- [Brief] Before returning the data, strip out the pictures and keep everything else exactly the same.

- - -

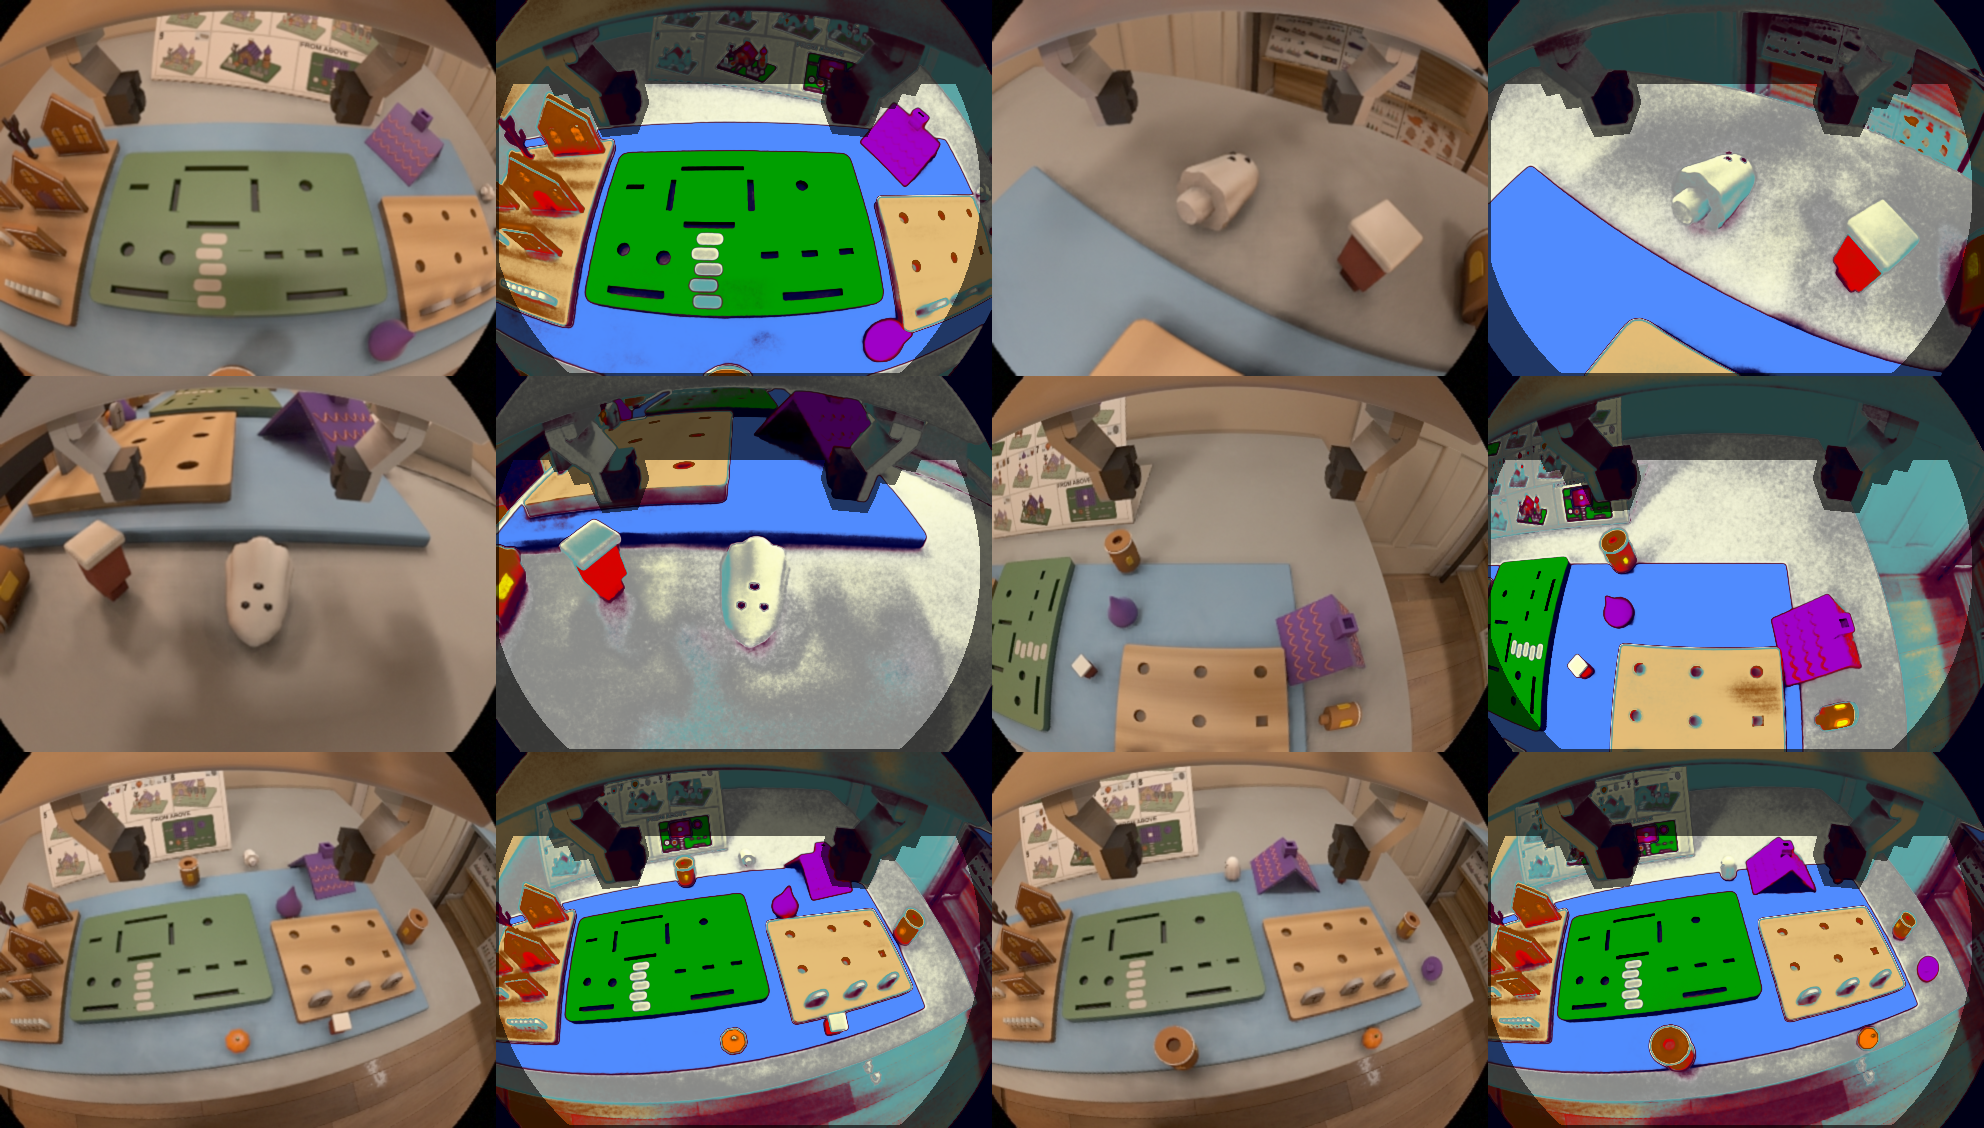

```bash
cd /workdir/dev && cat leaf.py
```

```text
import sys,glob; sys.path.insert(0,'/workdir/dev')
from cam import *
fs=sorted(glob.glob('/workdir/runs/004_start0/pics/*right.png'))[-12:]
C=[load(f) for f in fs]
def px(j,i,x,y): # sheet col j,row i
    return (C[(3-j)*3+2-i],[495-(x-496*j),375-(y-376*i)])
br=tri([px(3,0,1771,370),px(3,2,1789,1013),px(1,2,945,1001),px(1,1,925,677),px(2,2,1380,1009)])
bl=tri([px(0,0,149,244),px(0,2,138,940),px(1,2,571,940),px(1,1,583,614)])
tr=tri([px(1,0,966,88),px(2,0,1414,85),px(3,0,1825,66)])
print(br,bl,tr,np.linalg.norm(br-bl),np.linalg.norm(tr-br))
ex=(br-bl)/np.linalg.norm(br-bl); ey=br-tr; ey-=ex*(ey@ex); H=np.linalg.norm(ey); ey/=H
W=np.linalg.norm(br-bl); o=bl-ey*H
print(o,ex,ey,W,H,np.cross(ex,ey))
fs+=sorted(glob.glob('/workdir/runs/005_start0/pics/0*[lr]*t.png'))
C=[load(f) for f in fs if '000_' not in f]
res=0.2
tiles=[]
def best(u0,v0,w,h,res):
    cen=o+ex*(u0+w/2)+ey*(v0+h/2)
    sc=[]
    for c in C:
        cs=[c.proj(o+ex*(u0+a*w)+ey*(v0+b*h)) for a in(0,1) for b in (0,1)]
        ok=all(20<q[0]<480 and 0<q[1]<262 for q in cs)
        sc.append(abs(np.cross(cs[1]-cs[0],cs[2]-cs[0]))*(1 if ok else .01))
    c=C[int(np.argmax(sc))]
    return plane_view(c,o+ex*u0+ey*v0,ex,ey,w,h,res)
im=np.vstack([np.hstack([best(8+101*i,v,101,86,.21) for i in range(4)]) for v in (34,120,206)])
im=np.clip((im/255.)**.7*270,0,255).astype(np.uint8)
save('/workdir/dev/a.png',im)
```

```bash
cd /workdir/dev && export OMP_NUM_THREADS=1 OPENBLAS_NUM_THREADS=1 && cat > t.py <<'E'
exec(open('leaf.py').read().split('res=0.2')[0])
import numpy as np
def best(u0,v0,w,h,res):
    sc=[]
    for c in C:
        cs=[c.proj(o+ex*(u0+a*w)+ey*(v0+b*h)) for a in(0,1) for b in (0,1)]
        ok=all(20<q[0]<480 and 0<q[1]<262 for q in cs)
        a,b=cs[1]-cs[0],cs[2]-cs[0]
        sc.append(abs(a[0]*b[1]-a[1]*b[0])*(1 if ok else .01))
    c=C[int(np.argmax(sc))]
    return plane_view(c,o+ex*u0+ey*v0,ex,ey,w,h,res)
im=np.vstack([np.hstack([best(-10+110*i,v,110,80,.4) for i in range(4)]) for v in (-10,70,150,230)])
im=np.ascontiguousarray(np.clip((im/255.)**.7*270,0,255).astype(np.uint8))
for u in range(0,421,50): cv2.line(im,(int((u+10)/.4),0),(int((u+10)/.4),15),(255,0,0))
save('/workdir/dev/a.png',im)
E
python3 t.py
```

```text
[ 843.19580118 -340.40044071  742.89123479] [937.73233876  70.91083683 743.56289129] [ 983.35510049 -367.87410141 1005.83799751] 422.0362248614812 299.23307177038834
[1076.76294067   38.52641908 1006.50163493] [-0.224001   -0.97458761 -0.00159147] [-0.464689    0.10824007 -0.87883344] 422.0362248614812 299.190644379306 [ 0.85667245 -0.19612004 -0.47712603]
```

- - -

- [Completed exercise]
```bash
cd /workdir/dev && cat leaf.py
```

```text
import sys,glob; sys.path.insert(0,'/workdir/dev')
from cam import *
fs=sorted(glob.glob('/workdir/runs/004_start0/pics/*right.png'))[-12:]
C=[load(f) for f in fs]
def px(j,i,x,y): # sheet col j,row i
    return (C[(3-j)*3+2-i],[495-(x-496*j),375-(y-376*i)])
br=tri([px(3,0,1771,370),px(3,2,1789,1013),px(1,2,945,1001),px(1,1,925,677),px(2,2,1380,1009)])
bl=tri([px(0,0,149,244),px(0,2,138,940),px(1,2,571,940),px(1,1,583,614)])
tr=tri([px(1,0,966,88),px(2,0,1414,85),px(3,0,1825,66)])
print(br,bl,tr,np.linalg.norm(br-bl),np.linalg.norm(tr-br))
ex=(br-bl)/np.linalg.norm(br-bl); ey=br-tr; ey-=ex*(ey@ex); H=np.linalg.norm(ey); ey/=H
W=np.linalg.norm(br-bl); o=bl-ey*H
print(o,ex,ey,W,H,np.cross(ex,ey))
fs+=sorted(glob.glob('/workdir/runs/005_start0/pics/0*[lr]*t.png'))
C=[load(f) for f in fs if '000_' not in f]
res=0.2
tiles=[]
def best(u0,v0,w,h,res):
    cen=o+ex*(u0+w/2)+ey*(v0+h/2)
    sc=[]
    for c in C:
        cs=[c.proj(o+ex*(u0+a*w)+ey*(v0+b*h)) for a in(0,1) for b in (0,1)]
        ok=all(20<q[0]<480 and 0<q[1]<262 for q in cs)
        sc.append(abs(np.cross(cs[1]-cs[0],cs[2]-cs[0]))*(1 if ok else .01))
    c=C[int(np.argmax(sc))]
    return plane_view(c,o+ex*u0+ey*v0,ex,ey,w,h,res)
im=np.vstack([np.hstack([best(8+101*i,v,101,86,.21) for i in range(4)]) for v in (34,120,206)])
im=np.clip((im/255.)**.7*270,0,255).astype(np.uint8)
save('/workdir/dev/a.png',im)
```

```bash
cd /workdir/dev && export OMP_NUM_THREADS=1 OPENBLAS_NUM_THREADS=1 && cat > t.py <<'E'
exec(open('leaf.py').read().split('res=0.2')[0])
import numpy as np
def best(u0,v0,w,h,res):
    sc=[]
    for c in C:
        cs=[c.proj(o+ex*(u0+a*w)+ey*(v0+b*h)) for a in(0,1) for b in (0,1)]
        ok=all(20<q[0]<480 and 0<q[1]<262 for q in cs)
        a,b=cs[1]-cs[0],cs[2]-cs[0]
        sc.append(abs(a[0]*b[1]-a[1]*b[0])*(1 if ok else .01))
    c=C[int(np.argmax(sc))]
    return plane_view(c,o+ex*u0+ey*v0,ex,ey,w,h,res)
im=np.vstack([np.hstack([best(-10+110*i,v,110,80,.4) for i in range(4)]) for v in (-10,70,150,230)])
im=np.ascontiguousarray(np.clip((im/255.)**.7*270,0,255).astype(np.uint8))
for u in range(0,421,50): cv2.line(im,(int((u+10)/.4),0),(int((u+10)/.4),15),(255,0,0))
save('/workdir/dev/a.png',im)
E
python3 t.py
```

```text
[ 843.19580118 -340.40044071  742.89123479] [937.73233876  70.91083683 743.56289129] [ 983.35510049 -367.87410141 1005.83799751] 422.0362248614812 299.23307177038834
[1076.76294067   38.52641908 1006.50163493] [-0.224001   -0.97458761 -0.00159147] [-0.464689    0.10824007 -0.87883344] 422.0362248614812 299.190644379306 [ 0.85667245 -0.19612004 -0.47712603]
```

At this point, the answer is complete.